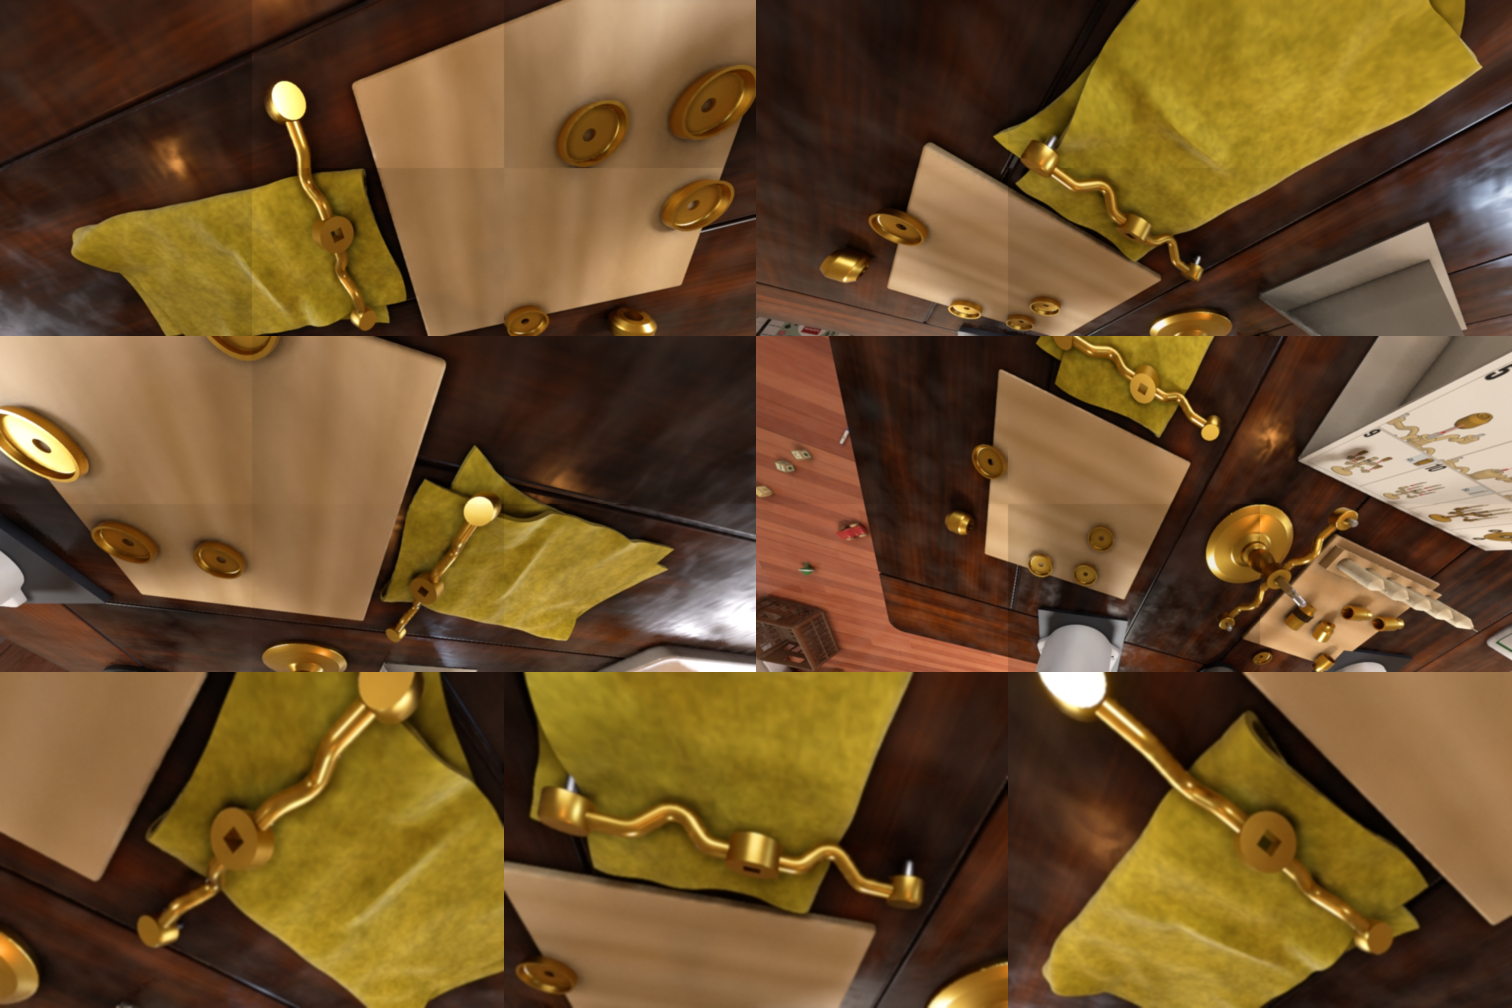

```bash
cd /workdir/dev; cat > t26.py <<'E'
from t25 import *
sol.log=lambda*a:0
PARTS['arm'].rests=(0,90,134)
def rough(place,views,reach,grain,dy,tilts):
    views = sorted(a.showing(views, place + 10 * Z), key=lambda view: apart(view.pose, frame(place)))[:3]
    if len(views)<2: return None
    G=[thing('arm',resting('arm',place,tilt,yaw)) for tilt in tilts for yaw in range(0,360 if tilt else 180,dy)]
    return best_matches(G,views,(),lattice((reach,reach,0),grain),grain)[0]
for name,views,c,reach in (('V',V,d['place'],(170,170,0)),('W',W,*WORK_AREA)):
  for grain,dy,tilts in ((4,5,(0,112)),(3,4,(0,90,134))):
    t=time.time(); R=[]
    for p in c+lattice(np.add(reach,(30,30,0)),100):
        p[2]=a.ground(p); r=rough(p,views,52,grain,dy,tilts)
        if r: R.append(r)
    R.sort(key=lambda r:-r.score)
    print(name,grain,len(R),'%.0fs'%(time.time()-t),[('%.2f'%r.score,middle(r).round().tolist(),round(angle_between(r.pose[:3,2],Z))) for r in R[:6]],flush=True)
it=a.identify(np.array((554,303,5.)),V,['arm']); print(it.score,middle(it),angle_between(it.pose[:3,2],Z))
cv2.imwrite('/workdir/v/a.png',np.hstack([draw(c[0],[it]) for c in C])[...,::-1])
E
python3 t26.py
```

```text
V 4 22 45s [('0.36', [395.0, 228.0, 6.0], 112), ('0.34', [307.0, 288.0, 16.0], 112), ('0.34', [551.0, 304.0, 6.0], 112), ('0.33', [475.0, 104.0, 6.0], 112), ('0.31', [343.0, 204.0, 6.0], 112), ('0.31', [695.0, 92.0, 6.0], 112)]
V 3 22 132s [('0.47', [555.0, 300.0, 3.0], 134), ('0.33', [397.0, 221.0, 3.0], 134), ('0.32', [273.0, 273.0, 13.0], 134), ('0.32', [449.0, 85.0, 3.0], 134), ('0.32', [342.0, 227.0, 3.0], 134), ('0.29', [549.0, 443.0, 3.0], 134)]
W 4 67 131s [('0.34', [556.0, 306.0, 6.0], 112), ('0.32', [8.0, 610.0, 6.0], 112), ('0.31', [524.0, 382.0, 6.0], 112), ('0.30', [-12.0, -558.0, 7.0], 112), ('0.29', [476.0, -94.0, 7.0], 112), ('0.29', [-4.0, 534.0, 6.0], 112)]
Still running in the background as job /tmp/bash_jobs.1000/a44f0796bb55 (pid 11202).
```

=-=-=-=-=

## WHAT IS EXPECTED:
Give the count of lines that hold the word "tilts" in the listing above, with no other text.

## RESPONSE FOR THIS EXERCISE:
4